Cuando me metí en el vagón del tren me dio la sensación de que las puertas nunca habían tardado tanto en cerrarse.
Llegué a mi cita cinco minutos tarde. No me gusta esperar. Él ya estaba sentado y escribía algo en su móvil. Le saludé, me salió un “hola” agrio que intenté suavizar con una sonrisa. Se levantó y me dio dos besos. Nos sentamos y los dos pronunciamos un “¡cuánto tiempo!” casi al mismo tiempo. Fue lo mismo que decir “¡pero qué demonios hago aquí!”, o un “y tú, ¿quién eres?”. Tenía unas cuantas canas más, pero sus labios eran los mismos de siempre y se alargaban del mismo modo que cuando sonreía después de besarme y me dejaba ver sus colmillos sin filo.
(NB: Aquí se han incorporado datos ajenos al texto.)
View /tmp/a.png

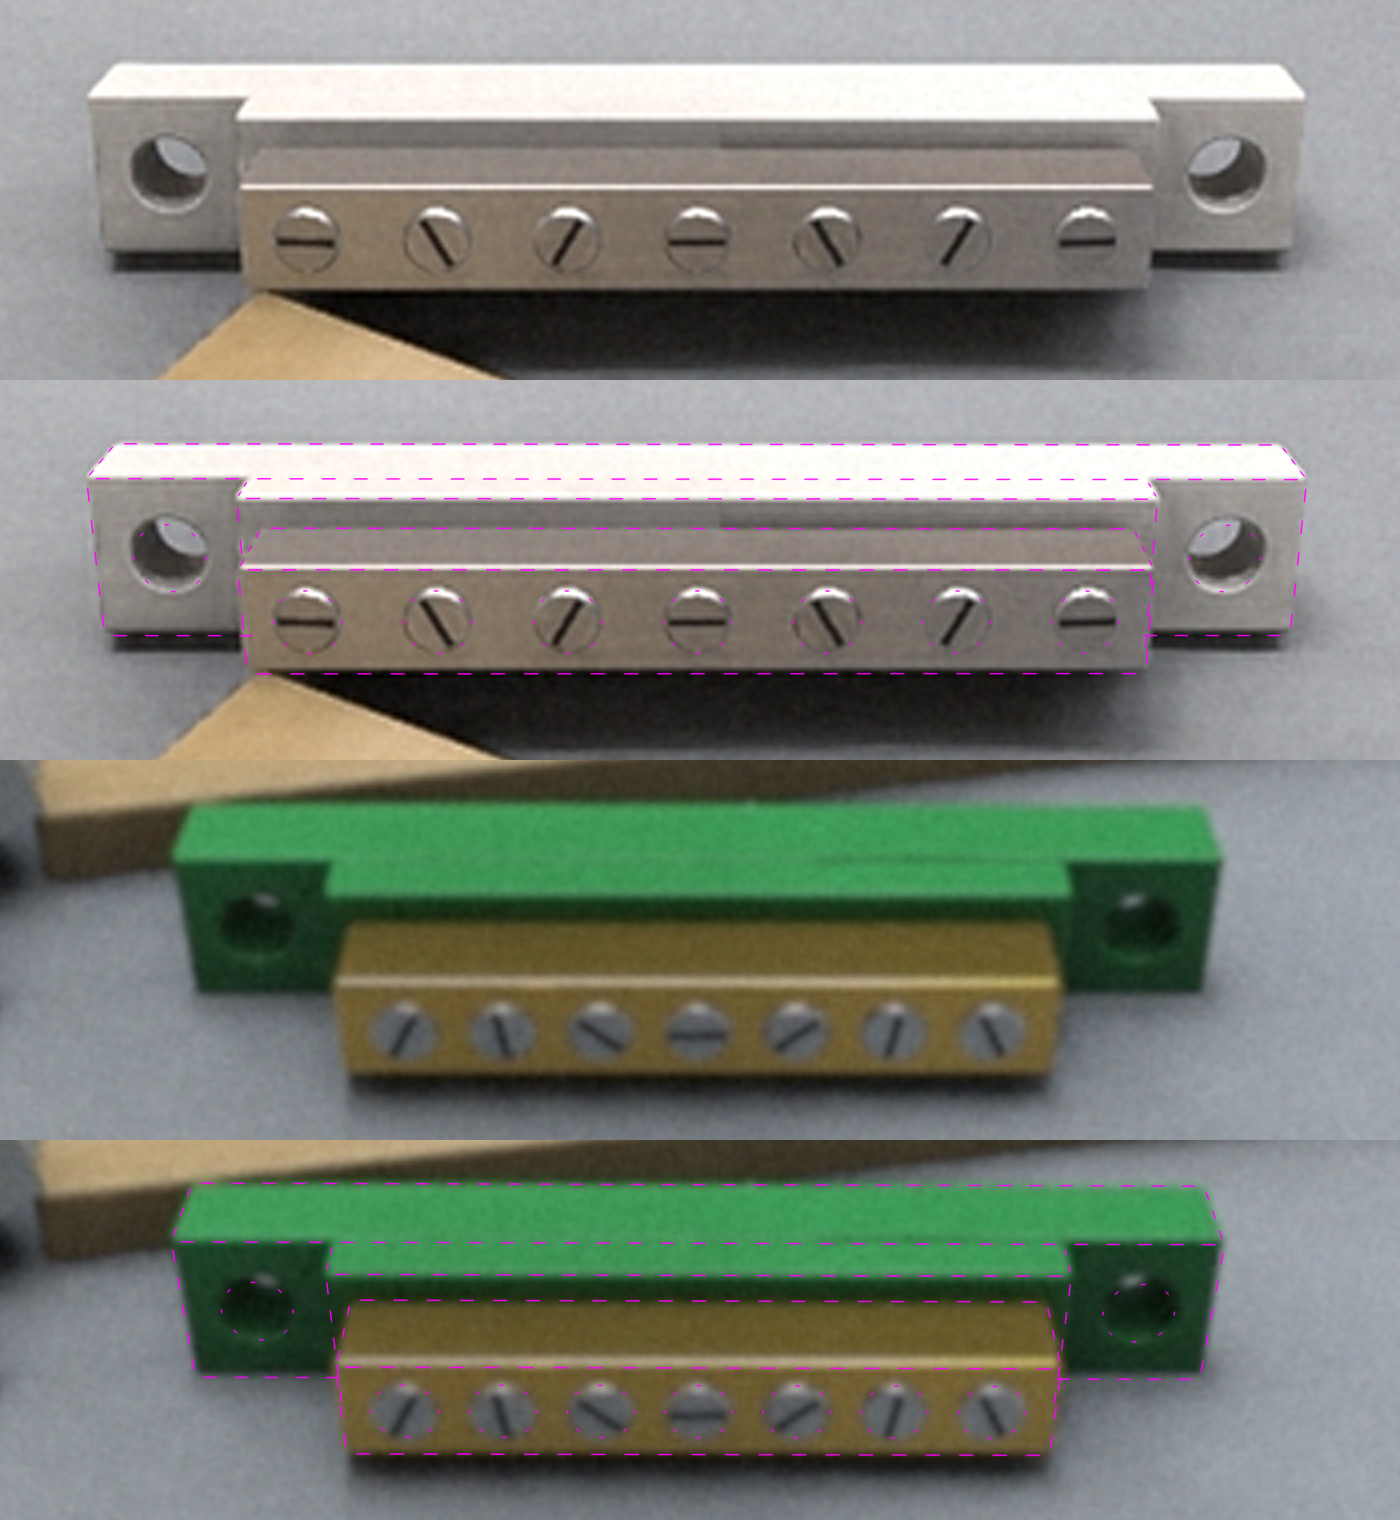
Maldito Facebook. Hablamos de trabajo, le conté que había decidido hacer un experimento Philadelphia conmigo misma y que había logrado hacerme desaparecer de un sitio para aparecer como por arte de magia en otro lugar. Se interesó por ese otro mundo que habitaba desde hacía poco, pero no le conté mucho. Quería oír su voz. Había accedido a verle para escucharle; sin embargo, no me interesaba nada de lo que me fuera a decir. Sabía que nos ceñiríamos a los lugares comunes y al recuerdo de rutinas compartidas. Sabía que evitaríamos mencionar que la última vez que nos vimos acabamos buscando un hotel por horas en el que desahogarnos para poder por fin hablar con tranquilidad. A mí siempre me ha gustado mucho hablar, pero el deseo me deja muda. Nos metimos el uno dentro del otro, le repasé los labios con un dedo, me gustaban tanto. Al acabar yo quería decirle muchas cosas, pero a él le sucede justo lo contrario que a mí, cuando satisface su deseo se queda pensativo, solo, y quiere irse lejos. Nos despedimos y luego dejamos correr el tiempo. Hasta esa tarde.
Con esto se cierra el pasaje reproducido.